C'est elle la vedette, à Roland-Garros, à Barcelone ou cette semaine à Monte-Carlo. Elle rougit les chaussettes blanches des joueurs. Les spectateurs, eux, essaient toujours d'en emporter dans leur poche en souvenir. A l'époque, elle était ocre. Si on attribue sa création aux frères Renshaw (des joueurs anglais), les premiers courts voient le jour dans l'hexagone. En 1927, la France remporte la Coupe Davis aux Etats-Unis. Si le vainqueur remporte le saladier d'argent, il se voit également dans l'obligation de recevoir le finaliste l'année d'après. "Il n'existait pas de court de terre battue digne de ce nom à l'époque", raconte Bruno Flastan, responsable adjoint du service des courts de Roland-Garros. "La France a donc décidé de construire cette année-là le court central, qui existe toujours porte d'Auteuil (renommé depuis Court Philippe Chatrier)".
Orange dans le Sud, gris-vert aux Etats-Unis
Les organisateurs dénichent une bonne affaire, une carrière de brique écrasée à Saint-Maximin, dans l'Oise. Depuis cette date, Roland-Garros n'a jamais changé de fournisseur. Si la technique de fabrication est la même en France (la couche de brique - 2 à 3 mm - est étalée sur une couche de calcaire - 6 cm), la couleur peut varier du Nord au Sud. Dans le Nord, la terre sera beaucoup plus ocre que dans le Sud. "Dans le Sud, elle sèche beaucoup plus vite", explique Bruno Flastan. "Il faut l'arroser beaucoup plus régulièrement et elle sera donc beaucoup plus orangée". Conséquence également sur le jeu, plus la terre est sèche et plus les échanges seront rapides.
Si vous devez disputer une rencontre de terre battue de l'autre côté de l'Atlantique, ne soyez pas surpris en arrivant aux abords du court. Là-bas, on joue sur du gris-vert. "La terre est plus rapide qu'en Europe mais on glisse beaucoup moins bien", se souvient l'ancienne joueuse française Nathalie Tauziat, qui a notamment disputé le tournoi de Charleston (Caroline du Sud). Aux Etats-Unis, il n'est pas question de pigmentation. Si les courts sont grisâtres, c'est uniquement en raison de la provenance de la terre.
Des coups marketing et des changements de couleurs
Mais si ces couleurs sont naturelles, certains tournois ont tenté des coups marketing. La saison passée, la direction du Masters 1.000 de Madrid décide de pigmenter la terre en bleu.
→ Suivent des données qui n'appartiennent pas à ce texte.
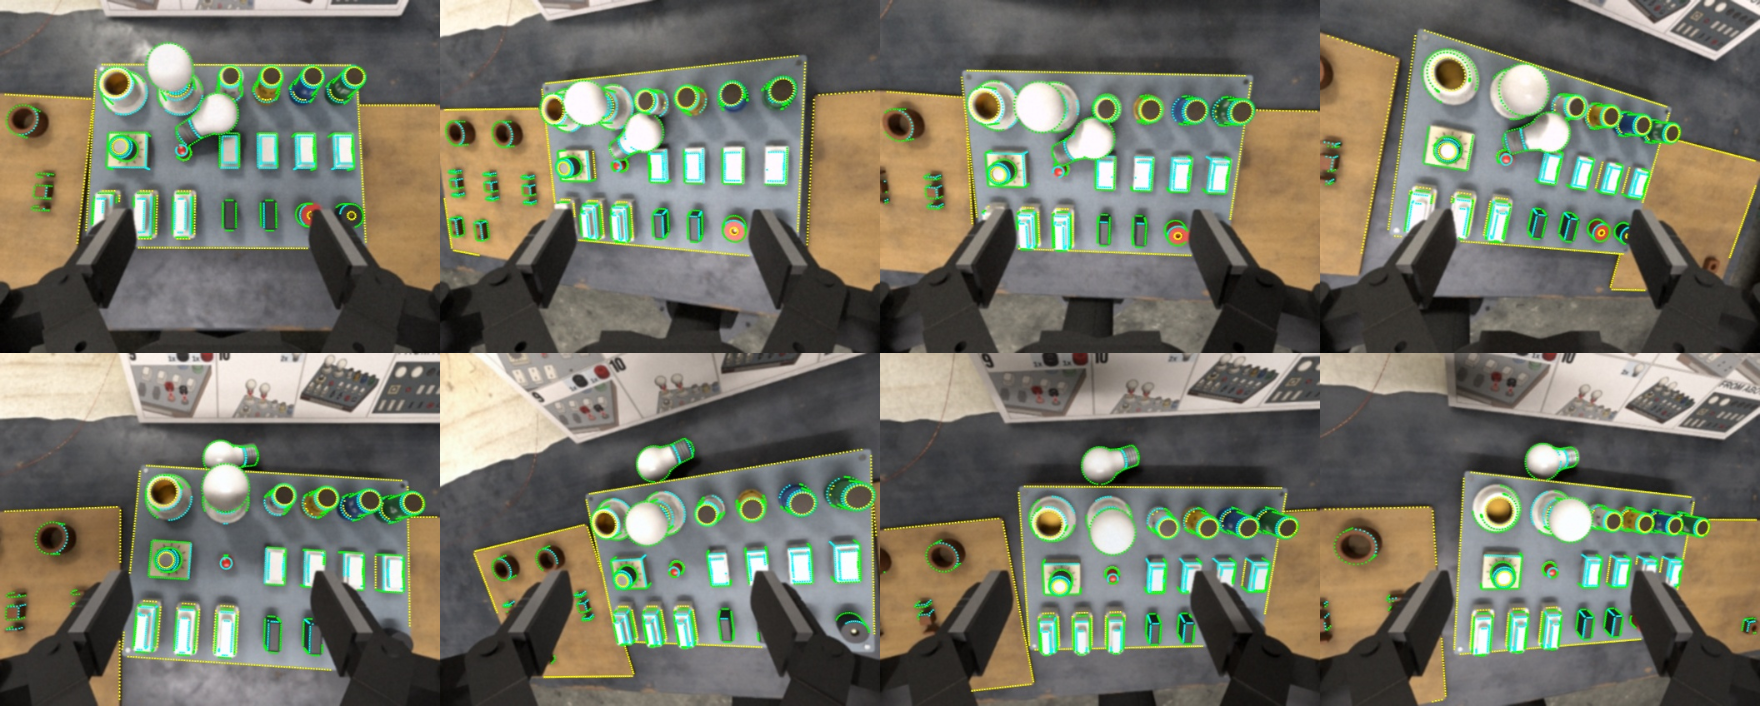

Effet visuel garanti mais grosse colère des joueurs. En s'inclinant en huitièmes de finale, Rafael Nadal avait laissé entendre qu'il y "aurait un tournoi en moins dans son calendrier". Très remonté contre cette surface, Novak Djokovic avait aussi poussé son coup de gueule : "soit je viens avec des chaussures de foot, soit je demande des conseils à Chuck Norris !". Et d'expliquer : "il n'y a aucune similarité avec l'an dernier, c'est beaucoup plus glissant. La granulosité de la terre battue bleue et rouge est complètement différente". Pour assurer leur défense, les organisateurs invoquent alors le confort visuel du téléspectateur. Rien à voir donc avec la couleur du sponsor principal mutua… Mais on ne rigole pas avec la qualité des courts. Après la colère généralisée, Madrid reviendra à l'ocre en 2013.
Si Madrid semble être un cas bien à part, existe-t-il des différences fondamentales quand la terre change de couleur ? "Plusieurs études ont déjà montré que les couleurs des maillots pouvaient modifier le comportement des joueurs", avance Jean-Cyrille Lecoq, psychologue du sport. "Mais rien ne permet de dire que la couleur de la surface change quoi que ce soit. Seuls les mauvais perdants peuvent s'en servir comme excuse".
Pour avoir disputé un match exhibition sur une terre battue rose, Nathalie Tauziat n'a pas noté d'énormes différences. "J'ai retrouvé les mêmes sensations que sur un court classique", confie l'ancienne n°3 mondiale. "Ça faisait juste un peu mal aux yeux, c'est tout". Si la couleur ne change pas grand-chose, cette opération "girly", taxée de sexisme, s'est offert une mauvaise publicité.